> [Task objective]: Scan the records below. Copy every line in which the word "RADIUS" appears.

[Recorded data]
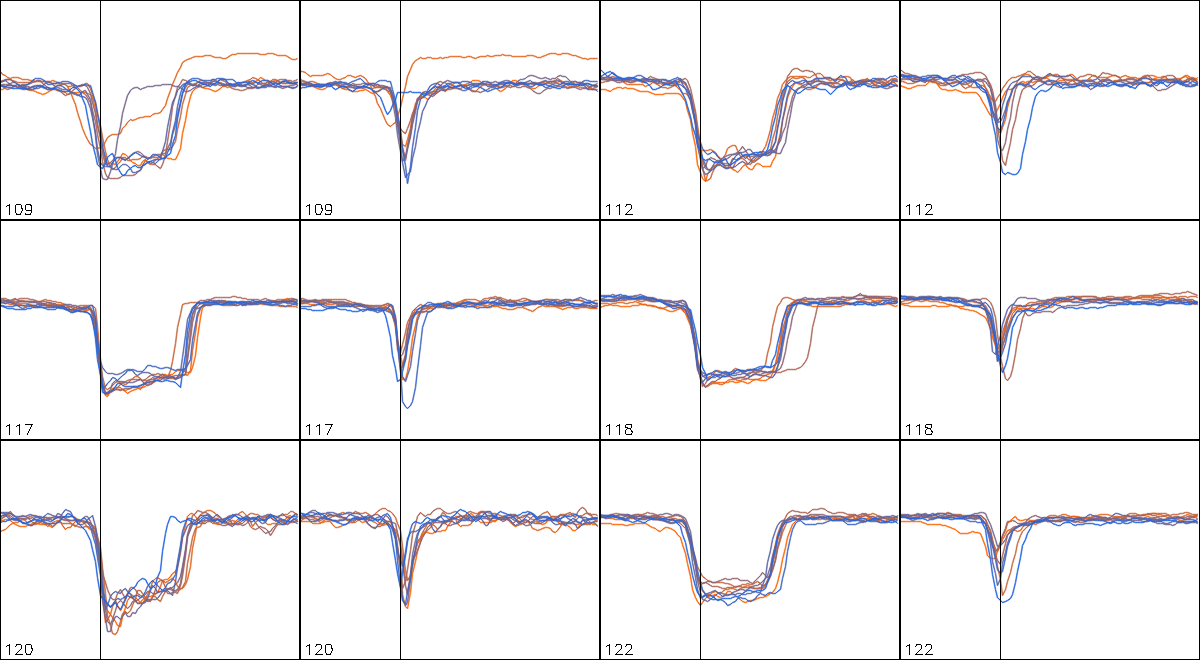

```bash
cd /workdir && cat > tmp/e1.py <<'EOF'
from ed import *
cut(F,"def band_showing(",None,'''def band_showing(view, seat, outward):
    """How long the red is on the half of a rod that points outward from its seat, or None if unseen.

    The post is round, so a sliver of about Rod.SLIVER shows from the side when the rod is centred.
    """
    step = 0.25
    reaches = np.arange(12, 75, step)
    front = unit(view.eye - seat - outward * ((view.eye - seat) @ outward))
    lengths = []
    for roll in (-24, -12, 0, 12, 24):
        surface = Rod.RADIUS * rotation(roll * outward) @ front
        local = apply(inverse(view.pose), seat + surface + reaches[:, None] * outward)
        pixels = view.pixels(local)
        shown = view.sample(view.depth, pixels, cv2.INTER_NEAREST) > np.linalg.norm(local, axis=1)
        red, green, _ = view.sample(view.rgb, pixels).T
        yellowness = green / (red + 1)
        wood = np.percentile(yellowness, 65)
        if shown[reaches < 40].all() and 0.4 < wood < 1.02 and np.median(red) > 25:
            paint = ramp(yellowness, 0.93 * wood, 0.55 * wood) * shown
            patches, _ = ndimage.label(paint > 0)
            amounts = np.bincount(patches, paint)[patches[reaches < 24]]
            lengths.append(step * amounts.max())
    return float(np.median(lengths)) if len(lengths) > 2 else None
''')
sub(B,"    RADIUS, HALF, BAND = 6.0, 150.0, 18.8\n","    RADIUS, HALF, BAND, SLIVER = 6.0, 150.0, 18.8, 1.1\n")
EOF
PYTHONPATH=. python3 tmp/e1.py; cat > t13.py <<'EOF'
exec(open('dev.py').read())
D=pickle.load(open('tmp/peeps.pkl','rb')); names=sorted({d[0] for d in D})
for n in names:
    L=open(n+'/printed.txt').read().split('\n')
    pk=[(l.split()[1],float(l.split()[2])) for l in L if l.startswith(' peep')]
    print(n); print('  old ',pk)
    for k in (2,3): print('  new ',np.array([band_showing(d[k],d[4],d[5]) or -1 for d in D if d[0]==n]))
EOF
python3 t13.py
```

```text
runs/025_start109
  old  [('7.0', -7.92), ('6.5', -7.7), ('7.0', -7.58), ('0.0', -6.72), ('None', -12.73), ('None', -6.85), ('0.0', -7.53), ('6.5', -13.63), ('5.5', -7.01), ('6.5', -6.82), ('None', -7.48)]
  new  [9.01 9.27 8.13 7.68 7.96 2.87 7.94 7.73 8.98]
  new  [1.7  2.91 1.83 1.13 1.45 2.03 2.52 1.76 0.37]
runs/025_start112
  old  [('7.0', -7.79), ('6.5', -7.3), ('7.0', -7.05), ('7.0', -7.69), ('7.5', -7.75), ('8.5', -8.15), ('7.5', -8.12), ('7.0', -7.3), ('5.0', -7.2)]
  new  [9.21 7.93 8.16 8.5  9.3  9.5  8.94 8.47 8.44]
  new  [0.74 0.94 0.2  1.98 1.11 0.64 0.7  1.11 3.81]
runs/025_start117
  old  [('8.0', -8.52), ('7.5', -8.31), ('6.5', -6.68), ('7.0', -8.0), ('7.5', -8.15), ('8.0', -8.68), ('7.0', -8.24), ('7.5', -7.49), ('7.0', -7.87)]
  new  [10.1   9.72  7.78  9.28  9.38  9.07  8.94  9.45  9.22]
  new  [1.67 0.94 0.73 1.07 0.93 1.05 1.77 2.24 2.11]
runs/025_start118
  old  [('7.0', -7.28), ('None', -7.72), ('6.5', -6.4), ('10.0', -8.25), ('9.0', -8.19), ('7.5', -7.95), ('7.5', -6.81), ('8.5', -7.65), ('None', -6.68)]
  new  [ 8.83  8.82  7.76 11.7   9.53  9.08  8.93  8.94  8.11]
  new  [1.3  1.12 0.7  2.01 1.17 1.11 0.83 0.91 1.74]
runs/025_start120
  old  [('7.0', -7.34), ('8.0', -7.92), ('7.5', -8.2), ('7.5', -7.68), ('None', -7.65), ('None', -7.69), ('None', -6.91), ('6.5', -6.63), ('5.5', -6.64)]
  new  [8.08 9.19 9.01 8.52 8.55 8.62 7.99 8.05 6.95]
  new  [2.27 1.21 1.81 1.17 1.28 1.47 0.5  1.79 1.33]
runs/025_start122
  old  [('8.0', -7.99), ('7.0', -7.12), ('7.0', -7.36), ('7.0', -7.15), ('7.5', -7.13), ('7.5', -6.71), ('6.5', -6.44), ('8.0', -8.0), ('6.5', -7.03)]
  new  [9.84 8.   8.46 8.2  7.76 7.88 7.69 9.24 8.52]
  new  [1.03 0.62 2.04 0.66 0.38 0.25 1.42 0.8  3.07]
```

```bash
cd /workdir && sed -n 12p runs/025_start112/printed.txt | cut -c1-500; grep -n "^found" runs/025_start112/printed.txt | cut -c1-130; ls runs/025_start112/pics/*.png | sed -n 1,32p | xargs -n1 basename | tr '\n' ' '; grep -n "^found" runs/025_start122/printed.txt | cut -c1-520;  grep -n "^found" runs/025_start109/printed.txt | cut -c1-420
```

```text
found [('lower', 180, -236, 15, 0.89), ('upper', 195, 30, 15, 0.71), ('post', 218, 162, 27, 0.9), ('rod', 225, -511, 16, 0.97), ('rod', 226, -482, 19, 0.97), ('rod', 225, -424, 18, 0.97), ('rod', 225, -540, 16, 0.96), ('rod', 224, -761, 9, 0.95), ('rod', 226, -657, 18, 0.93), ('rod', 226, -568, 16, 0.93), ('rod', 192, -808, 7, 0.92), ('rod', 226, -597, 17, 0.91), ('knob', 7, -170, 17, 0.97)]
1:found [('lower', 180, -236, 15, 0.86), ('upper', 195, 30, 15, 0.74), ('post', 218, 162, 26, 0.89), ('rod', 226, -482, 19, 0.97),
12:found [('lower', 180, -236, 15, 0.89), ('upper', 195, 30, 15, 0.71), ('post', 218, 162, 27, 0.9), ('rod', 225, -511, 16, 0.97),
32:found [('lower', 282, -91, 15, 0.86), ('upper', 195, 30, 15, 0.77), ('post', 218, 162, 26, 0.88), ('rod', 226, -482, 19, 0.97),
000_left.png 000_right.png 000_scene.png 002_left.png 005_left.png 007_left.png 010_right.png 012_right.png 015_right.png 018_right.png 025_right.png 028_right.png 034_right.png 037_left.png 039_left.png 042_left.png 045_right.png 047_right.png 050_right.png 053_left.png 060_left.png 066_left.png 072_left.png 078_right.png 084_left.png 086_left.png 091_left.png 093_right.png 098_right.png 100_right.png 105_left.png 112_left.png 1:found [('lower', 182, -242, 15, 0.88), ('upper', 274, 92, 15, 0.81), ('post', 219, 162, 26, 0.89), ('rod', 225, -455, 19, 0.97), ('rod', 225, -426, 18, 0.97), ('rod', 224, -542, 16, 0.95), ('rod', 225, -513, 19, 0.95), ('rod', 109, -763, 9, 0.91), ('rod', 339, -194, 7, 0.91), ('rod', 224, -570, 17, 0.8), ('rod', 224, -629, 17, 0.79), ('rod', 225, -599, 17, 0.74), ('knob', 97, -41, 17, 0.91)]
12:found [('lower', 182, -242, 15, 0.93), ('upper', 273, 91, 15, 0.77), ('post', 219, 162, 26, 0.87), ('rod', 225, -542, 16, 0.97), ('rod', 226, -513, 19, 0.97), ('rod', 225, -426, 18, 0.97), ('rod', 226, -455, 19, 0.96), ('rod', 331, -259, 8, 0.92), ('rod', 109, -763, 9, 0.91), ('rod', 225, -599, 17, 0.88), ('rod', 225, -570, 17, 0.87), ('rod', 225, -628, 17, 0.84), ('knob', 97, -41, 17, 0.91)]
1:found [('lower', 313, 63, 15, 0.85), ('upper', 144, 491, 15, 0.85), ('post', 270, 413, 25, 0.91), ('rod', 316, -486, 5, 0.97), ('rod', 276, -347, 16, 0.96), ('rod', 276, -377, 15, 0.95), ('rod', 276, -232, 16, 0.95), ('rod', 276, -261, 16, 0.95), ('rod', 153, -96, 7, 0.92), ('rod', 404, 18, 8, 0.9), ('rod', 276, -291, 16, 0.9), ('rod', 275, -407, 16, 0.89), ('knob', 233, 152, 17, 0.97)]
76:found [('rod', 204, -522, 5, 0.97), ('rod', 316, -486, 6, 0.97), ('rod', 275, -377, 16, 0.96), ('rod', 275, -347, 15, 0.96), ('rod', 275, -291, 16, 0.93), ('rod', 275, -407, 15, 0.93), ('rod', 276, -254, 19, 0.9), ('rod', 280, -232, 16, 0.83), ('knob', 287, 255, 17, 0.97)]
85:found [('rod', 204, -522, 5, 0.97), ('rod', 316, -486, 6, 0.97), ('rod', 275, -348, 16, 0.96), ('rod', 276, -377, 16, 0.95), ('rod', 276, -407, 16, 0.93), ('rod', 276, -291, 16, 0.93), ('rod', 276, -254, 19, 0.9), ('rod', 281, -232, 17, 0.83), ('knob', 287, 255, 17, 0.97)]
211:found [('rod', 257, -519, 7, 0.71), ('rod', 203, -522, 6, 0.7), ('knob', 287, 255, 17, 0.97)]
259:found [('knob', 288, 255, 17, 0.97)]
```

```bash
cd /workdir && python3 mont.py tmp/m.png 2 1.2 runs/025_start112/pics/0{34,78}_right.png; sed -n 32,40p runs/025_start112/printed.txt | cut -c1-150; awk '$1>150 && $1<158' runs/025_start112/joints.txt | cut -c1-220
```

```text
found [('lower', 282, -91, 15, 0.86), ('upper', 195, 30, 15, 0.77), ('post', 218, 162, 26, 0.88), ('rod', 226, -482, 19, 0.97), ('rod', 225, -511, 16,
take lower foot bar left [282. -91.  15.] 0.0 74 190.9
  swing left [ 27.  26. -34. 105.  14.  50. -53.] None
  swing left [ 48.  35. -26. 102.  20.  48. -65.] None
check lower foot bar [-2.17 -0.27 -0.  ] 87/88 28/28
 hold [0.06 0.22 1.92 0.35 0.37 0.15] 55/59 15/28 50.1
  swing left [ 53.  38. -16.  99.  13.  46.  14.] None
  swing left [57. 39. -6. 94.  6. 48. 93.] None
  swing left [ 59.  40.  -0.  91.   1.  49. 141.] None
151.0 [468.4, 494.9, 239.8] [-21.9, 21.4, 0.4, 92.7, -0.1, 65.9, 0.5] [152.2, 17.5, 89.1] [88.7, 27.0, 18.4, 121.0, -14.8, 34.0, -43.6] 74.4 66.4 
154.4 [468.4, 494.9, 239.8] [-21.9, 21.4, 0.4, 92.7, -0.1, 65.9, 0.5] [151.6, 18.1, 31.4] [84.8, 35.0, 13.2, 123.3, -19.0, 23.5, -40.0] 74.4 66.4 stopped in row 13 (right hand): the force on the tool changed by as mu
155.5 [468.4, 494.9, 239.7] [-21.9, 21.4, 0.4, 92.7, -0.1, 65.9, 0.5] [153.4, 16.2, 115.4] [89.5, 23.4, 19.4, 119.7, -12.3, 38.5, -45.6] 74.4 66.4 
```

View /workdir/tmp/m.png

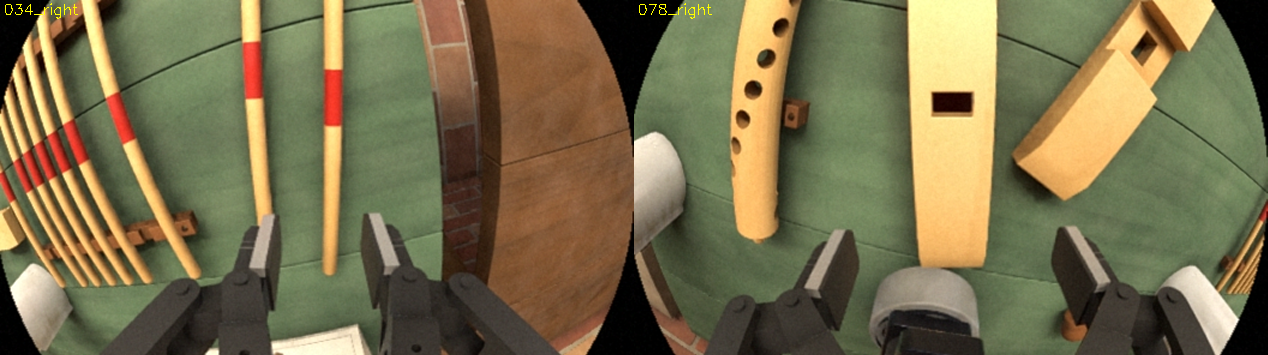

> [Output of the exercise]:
        surface = Rod.RADIUS * rotation(roll * outward) @ front
sub(B,"    RADIUS, HALF, BAND = 6.0, 150.0, 18.8\n","    RADIUS, HALF, BAND, SLIVER = 6.0, 150.0, 18.8, 1.1\n")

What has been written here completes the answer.